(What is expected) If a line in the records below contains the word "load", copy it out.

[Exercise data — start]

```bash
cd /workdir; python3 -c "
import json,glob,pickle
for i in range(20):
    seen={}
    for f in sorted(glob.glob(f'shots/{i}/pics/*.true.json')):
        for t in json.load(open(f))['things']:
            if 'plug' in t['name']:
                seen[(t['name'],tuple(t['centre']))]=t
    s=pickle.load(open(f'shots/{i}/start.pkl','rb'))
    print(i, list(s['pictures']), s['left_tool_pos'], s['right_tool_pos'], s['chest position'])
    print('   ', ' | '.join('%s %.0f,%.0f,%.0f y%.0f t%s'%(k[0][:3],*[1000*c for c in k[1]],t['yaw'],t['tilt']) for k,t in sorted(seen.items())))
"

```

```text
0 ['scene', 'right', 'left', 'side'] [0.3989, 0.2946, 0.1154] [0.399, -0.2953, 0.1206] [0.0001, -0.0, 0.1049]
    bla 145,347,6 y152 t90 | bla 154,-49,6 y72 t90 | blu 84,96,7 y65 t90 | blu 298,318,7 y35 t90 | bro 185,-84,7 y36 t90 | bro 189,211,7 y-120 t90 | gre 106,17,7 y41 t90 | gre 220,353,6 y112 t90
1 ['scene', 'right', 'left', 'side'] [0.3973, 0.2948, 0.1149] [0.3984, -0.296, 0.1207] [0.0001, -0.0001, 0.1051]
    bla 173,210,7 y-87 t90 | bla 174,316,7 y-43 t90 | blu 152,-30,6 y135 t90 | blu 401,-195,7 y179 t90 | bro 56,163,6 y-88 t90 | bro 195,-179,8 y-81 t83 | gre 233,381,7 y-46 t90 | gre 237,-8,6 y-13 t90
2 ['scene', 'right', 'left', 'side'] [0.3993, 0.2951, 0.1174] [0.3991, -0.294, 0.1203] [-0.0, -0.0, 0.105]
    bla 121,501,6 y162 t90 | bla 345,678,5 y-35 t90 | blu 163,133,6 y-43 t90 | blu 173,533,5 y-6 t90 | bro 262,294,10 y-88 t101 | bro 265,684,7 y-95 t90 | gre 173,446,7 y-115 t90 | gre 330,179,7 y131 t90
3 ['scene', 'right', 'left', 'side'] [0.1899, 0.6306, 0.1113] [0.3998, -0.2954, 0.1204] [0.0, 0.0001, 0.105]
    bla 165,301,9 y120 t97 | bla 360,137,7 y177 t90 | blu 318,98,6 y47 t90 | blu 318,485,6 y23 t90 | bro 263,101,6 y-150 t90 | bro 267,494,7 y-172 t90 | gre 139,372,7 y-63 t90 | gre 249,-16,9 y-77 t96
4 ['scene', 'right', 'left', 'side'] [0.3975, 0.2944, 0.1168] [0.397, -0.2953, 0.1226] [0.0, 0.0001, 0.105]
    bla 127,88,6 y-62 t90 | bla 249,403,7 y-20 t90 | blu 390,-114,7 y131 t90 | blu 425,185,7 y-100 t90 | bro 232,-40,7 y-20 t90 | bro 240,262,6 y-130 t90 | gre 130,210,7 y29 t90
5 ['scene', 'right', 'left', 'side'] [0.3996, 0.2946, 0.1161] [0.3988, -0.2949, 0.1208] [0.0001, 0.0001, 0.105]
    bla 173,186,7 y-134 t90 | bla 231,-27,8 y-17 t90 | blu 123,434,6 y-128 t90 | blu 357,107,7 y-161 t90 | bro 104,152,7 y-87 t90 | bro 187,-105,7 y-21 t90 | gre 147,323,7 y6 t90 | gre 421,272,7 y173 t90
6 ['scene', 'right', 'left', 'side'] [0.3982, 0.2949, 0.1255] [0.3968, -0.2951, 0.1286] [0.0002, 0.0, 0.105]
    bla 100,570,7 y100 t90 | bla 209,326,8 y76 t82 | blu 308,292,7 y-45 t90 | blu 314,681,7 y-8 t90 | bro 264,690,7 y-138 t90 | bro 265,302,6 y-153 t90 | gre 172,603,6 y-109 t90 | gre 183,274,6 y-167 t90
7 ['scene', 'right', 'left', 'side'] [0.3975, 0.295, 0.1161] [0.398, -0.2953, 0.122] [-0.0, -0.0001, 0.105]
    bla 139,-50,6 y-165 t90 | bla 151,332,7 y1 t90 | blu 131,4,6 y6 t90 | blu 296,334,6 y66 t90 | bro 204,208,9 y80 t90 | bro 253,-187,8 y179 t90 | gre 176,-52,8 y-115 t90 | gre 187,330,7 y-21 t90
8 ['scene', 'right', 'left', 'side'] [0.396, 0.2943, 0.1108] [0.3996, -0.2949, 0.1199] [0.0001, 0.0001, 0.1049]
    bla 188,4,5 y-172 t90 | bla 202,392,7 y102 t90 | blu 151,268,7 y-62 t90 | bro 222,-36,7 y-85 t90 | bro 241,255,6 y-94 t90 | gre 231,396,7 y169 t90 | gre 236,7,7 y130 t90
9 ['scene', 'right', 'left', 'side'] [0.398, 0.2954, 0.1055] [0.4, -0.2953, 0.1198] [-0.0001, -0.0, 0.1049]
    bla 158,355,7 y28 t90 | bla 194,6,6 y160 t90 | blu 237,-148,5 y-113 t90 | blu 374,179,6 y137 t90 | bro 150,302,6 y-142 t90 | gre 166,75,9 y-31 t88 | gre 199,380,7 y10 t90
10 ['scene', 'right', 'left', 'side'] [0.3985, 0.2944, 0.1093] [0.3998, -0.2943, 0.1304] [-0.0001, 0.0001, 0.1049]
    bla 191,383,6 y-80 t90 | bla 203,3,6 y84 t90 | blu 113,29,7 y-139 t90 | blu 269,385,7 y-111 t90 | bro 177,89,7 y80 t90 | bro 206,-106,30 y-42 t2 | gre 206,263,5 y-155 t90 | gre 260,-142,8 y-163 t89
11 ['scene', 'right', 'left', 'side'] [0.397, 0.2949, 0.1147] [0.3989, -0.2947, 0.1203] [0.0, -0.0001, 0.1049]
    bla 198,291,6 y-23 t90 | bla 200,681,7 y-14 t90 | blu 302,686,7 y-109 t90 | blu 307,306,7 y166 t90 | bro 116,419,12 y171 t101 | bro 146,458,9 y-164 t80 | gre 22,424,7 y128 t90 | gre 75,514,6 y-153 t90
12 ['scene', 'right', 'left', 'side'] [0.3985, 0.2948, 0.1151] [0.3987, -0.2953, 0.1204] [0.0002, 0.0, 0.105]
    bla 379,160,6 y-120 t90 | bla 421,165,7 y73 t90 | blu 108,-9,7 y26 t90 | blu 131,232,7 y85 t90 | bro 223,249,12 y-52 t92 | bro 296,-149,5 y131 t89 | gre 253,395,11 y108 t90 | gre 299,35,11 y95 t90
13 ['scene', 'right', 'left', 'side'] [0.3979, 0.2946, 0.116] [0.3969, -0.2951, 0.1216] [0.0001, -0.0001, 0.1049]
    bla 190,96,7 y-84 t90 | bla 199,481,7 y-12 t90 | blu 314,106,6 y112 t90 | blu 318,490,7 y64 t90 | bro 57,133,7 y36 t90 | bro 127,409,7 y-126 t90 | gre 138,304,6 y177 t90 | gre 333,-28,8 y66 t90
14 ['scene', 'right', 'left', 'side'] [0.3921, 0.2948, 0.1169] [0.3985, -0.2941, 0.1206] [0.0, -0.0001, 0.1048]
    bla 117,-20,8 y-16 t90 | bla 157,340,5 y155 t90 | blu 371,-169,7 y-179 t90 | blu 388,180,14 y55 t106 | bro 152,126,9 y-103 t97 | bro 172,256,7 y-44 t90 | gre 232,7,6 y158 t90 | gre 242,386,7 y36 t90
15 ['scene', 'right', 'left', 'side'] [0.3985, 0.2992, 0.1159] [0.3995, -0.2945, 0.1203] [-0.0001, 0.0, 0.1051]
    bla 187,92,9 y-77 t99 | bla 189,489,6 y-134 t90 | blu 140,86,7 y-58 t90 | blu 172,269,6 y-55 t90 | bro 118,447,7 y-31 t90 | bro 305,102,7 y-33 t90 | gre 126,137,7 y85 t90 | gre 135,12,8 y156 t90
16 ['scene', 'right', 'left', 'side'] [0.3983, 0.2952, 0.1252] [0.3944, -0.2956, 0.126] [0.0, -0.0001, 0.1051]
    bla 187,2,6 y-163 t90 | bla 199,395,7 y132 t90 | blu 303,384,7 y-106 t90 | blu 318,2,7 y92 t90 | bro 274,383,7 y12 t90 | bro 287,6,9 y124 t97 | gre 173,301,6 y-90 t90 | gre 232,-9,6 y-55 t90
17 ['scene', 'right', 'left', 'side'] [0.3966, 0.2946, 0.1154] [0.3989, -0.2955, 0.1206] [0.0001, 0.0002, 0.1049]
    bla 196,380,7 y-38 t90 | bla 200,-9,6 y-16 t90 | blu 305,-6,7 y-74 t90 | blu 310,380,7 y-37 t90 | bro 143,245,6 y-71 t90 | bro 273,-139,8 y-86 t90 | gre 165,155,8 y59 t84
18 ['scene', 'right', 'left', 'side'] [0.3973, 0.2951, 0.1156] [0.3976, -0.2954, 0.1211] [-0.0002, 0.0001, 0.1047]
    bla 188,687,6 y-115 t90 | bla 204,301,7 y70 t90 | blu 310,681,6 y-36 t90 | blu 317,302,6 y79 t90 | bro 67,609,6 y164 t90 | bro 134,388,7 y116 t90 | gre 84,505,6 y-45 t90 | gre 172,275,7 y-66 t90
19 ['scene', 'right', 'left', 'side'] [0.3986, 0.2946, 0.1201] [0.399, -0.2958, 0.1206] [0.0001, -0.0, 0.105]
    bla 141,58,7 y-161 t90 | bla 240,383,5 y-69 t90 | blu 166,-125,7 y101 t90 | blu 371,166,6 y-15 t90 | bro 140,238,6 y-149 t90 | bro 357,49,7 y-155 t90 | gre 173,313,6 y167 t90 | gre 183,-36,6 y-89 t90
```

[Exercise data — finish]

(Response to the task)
        for t in json.load(open(f))['things']:
    s=pickle.load(open(f'shots/{i}/start.pkl','rb'))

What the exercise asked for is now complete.